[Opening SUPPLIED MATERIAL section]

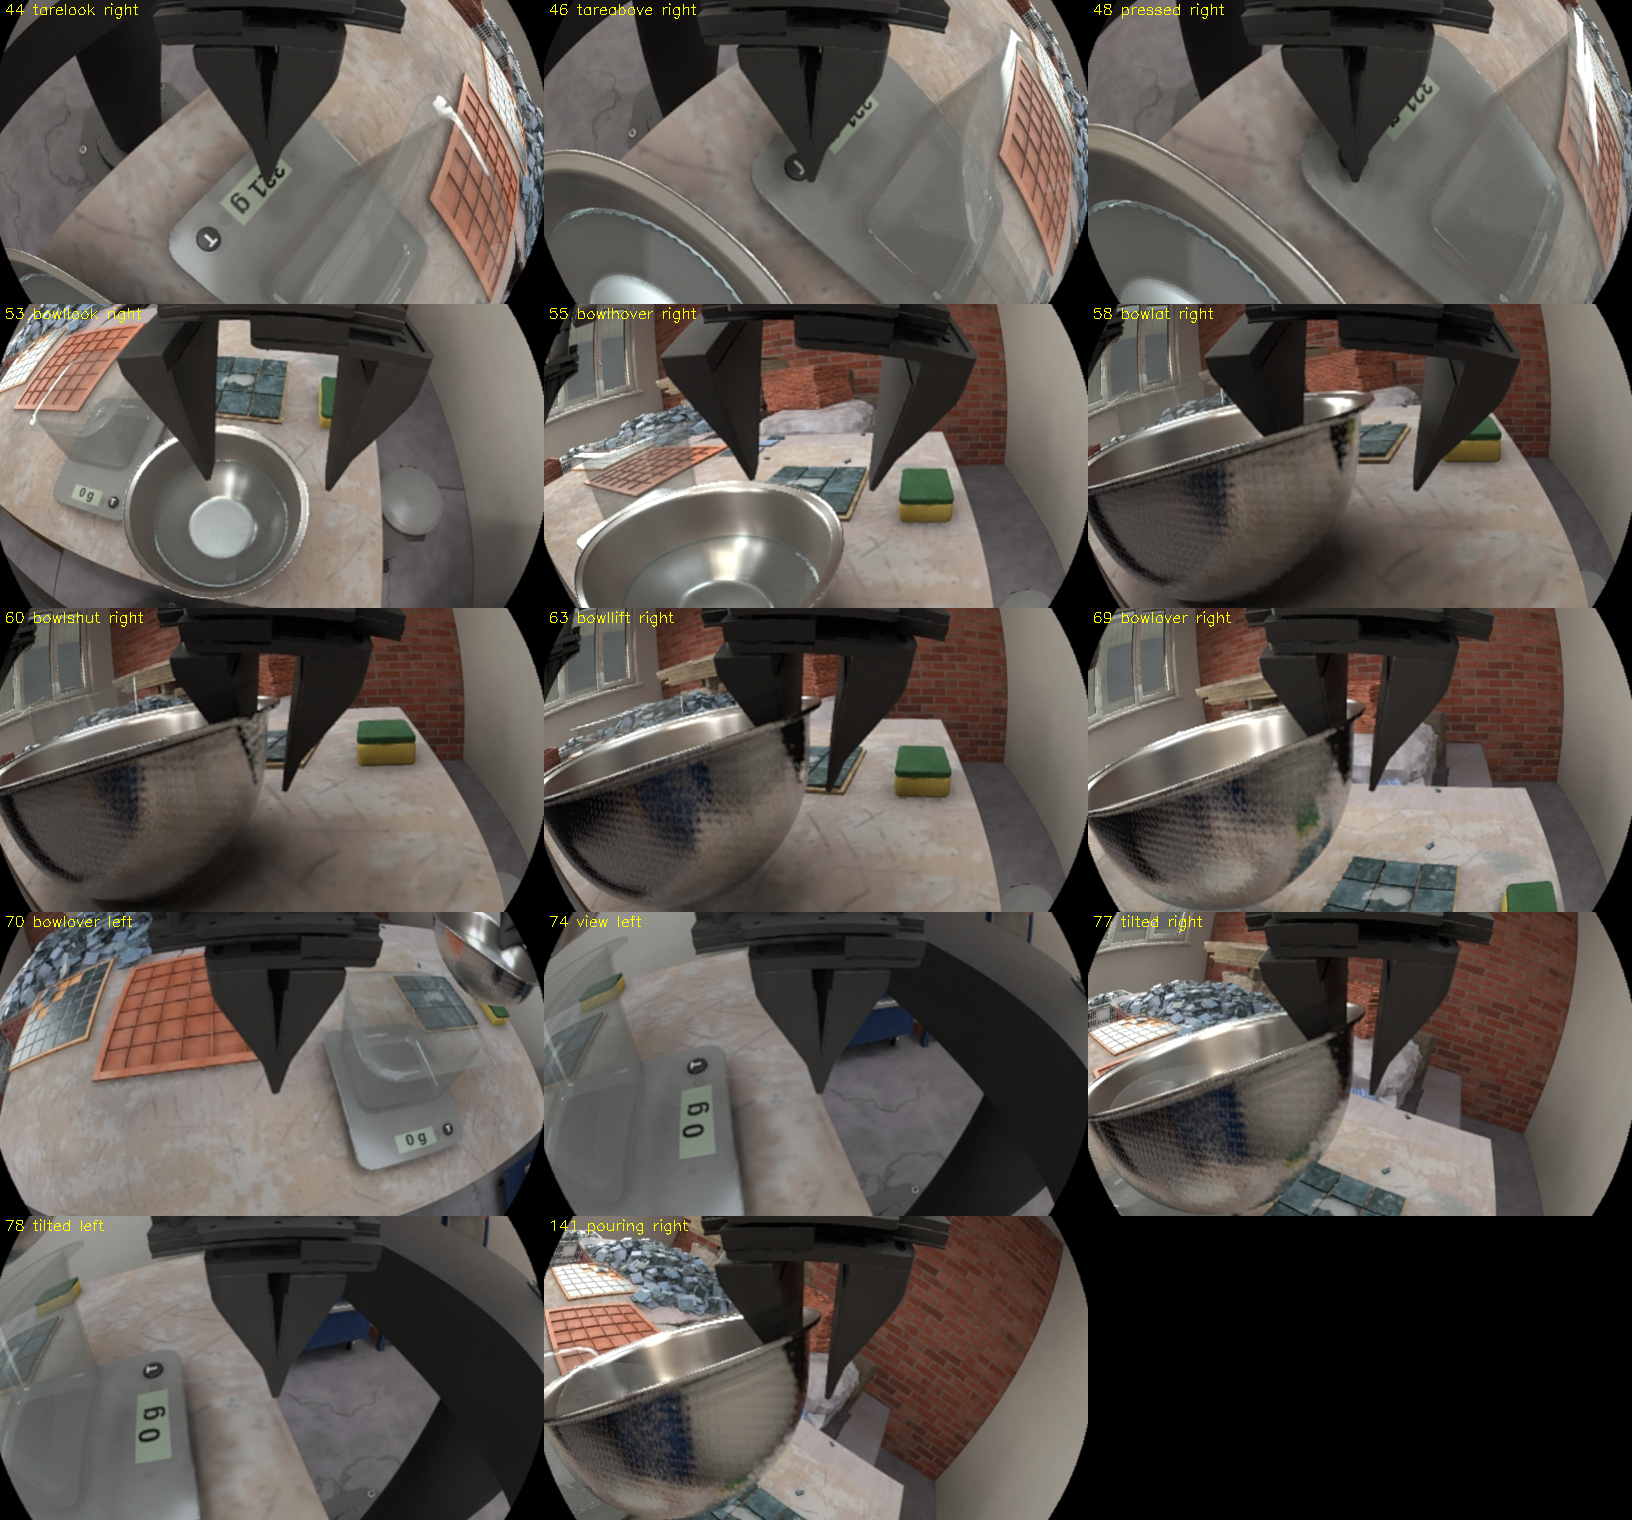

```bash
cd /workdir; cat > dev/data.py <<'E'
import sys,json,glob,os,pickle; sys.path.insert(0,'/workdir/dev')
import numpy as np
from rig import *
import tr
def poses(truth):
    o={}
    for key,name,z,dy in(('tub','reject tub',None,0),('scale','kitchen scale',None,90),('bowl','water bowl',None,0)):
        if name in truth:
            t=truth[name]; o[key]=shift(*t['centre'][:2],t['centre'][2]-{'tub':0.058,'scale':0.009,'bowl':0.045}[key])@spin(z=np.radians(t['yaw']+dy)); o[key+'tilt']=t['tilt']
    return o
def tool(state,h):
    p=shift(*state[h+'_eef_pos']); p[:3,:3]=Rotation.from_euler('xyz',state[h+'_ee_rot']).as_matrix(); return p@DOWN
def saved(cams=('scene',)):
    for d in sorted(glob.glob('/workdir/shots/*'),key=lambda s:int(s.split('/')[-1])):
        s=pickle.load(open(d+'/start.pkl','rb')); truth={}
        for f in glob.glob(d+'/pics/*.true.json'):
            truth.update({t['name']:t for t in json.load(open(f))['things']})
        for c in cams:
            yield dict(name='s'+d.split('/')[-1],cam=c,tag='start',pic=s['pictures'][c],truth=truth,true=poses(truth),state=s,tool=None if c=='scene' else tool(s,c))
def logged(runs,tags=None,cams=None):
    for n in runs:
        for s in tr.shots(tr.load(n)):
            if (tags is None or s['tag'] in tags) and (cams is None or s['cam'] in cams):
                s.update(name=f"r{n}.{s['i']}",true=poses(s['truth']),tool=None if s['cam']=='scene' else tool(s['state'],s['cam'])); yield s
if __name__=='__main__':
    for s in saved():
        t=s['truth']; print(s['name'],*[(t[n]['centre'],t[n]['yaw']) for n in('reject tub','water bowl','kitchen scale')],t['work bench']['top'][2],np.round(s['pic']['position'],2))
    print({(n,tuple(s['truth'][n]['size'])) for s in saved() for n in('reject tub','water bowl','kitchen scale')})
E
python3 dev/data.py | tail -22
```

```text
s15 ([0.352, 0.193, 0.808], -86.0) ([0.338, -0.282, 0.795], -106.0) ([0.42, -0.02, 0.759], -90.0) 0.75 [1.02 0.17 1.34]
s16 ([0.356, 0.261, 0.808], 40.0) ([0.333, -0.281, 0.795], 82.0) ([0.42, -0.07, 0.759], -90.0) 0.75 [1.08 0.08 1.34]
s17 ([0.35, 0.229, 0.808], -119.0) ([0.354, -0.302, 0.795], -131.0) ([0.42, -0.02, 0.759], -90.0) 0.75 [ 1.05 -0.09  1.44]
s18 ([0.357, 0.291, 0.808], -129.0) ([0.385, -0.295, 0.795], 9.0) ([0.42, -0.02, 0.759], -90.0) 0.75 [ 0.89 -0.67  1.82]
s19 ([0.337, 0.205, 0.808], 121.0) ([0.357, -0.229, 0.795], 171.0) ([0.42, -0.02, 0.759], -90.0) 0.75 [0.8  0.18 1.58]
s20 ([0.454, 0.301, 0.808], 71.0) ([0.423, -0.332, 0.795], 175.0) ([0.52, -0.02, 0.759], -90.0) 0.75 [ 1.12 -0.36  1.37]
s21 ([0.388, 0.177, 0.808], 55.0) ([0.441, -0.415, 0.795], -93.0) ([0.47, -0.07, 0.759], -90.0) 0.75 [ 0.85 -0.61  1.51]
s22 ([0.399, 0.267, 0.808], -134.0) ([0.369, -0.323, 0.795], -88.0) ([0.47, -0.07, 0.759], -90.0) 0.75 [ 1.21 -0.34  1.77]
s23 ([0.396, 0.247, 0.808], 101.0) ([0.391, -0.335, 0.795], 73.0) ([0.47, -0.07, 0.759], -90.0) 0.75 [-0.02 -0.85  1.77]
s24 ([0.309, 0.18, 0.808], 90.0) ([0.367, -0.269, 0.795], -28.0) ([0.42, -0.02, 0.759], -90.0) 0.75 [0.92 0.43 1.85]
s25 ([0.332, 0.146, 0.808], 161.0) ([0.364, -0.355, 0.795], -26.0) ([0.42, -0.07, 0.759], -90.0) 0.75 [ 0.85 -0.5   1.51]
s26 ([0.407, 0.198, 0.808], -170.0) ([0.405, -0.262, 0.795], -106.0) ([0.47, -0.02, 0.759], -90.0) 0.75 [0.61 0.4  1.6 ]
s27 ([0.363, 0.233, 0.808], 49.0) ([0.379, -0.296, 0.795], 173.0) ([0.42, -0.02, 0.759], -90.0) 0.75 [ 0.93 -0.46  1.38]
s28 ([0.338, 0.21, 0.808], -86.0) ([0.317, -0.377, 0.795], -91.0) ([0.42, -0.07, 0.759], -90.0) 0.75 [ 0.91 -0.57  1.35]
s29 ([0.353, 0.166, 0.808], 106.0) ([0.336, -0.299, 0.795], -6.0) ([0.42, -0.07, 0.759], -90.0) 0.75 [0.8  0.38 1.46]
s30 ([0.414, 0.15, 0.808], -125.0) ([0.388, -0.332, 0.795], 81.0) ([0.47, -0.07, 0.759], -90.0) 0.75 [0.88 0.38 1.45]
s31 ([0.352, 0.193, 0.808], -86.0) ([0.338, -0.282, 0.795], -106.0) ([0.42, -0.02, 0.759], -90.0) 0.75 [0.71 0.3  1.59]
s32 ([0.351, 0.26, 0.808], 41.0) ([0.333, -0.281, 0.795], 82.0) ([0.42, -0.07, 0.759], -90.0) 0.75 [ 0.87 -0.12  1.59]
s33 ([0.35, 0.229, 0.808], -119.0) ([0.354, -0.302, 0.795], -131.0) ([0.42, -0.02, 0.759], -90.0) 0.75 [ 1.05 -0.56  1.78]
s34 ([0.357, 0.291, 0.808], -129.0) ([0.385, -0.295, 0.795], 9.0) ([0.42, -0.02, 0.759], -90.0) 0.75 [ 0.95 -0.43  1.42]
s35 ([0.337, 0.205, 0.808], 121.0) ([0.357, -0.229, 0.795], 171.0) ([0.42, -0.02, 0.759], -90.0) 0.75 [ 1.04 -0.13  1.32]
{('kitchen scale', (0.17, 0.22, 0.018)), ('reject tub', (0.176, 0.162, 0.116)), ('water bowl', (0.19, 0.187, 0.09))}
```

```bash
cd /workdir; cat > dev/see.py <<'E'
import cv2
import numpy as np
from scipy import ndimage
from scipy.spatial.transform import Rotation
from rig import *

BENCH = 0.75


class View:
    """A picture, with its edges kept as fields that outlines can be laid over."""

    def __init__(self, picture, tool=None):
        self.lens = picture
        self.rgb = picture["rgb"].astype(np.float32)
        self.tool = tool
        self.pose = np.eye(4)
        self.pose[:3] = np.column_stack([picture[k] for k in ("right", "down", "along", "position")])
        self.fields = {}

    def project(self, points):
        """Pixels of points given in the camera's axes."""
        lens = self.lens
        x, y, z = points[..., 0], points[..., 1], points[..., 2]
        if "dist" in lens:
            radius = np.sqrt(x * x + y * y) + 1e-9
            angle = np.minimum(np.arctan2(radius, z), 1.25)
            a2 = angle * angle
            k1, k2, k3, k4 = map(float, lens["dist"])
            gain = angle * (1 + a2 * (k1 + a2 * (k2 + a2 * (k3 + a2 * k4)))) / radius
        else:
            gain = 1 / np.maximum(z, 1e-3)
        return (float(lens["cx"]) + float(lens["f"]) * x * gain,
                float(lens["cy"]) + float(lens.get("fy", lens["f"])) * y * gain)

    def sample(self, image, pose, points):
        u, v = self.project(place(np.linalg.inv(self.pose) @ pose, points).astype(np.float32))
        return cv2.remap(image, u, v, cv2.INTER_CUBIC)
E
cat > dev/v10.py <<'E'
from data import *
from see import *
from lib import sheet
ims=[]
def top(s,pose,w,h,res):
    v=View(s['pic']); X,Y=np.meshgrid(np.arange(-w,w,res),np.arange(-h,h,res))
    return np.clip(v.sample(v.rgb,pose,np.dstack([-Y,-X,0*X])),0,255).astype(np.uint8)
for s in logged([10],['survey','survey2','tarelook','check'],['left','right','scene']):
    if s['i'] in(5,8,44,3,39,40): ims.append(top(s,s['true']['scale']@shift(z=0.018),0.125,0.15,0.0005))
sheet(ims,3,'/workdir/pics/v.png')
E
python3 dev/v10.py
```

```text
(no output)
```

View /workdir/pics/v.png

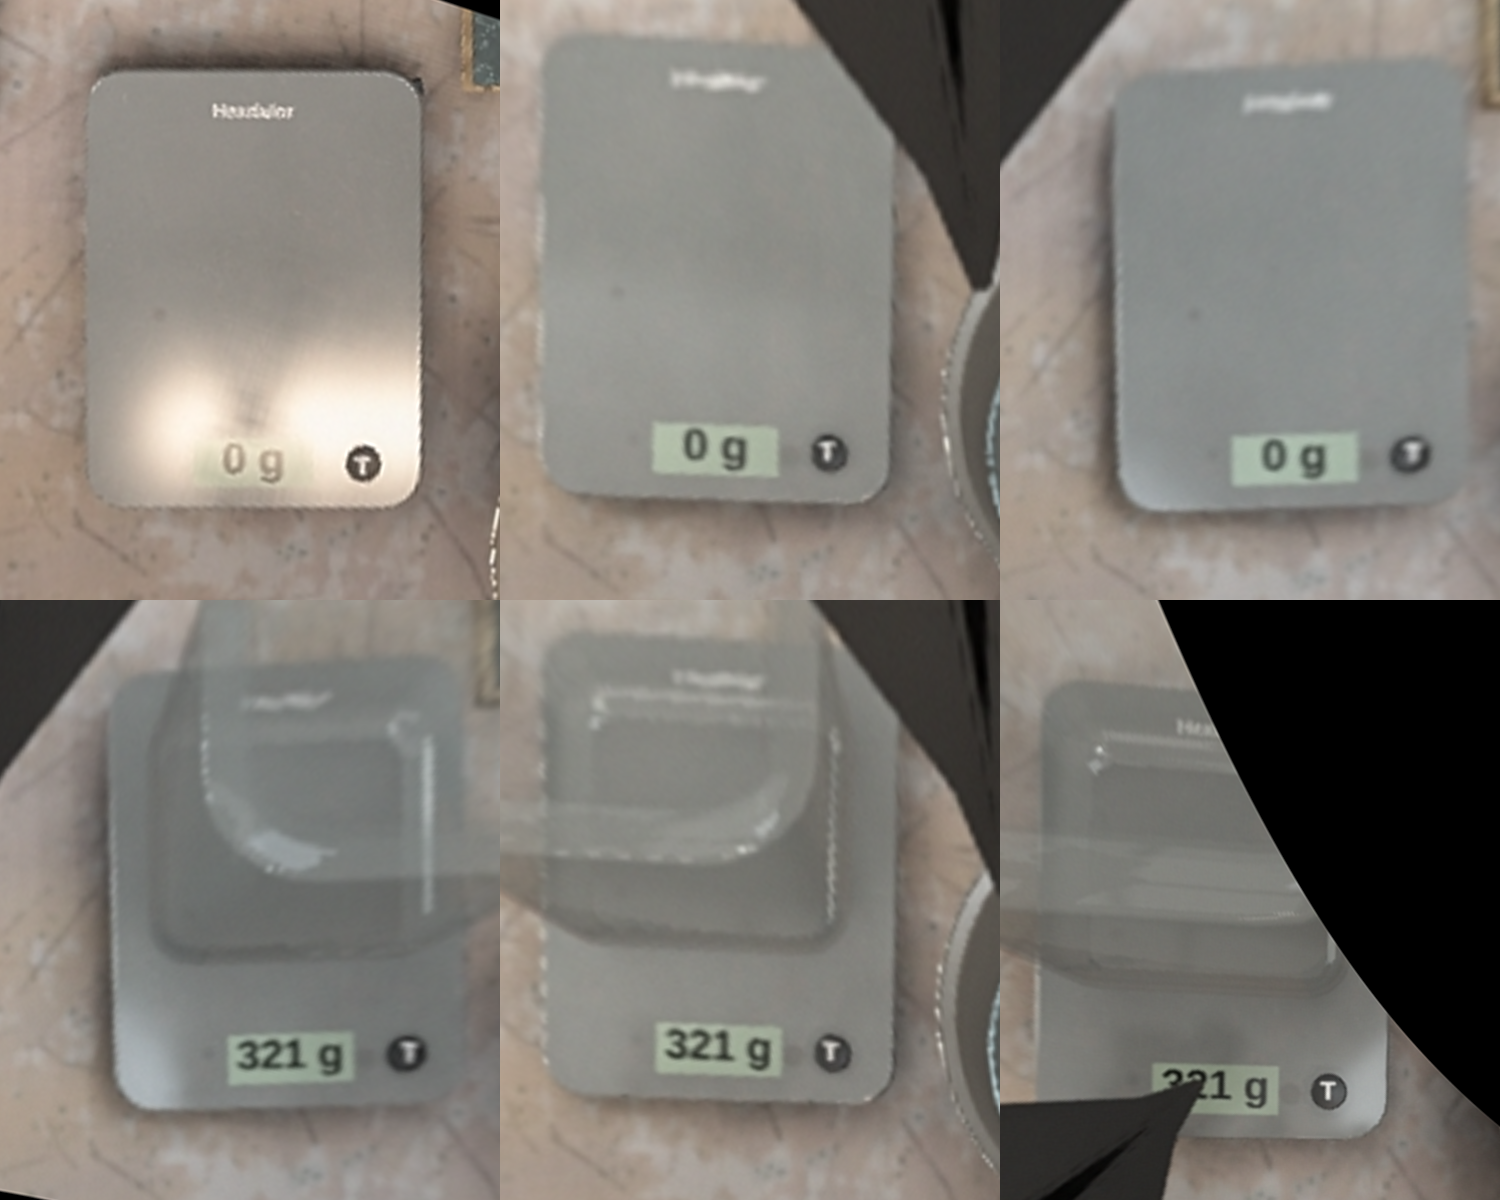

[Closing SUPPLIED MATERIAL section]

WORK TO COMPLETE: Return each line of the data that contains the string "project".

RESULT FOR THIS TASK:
    def project(self, points):
        u, v = self.project(place(np.linalg.inv(self.pose) @ pose, points).astype(np.float32))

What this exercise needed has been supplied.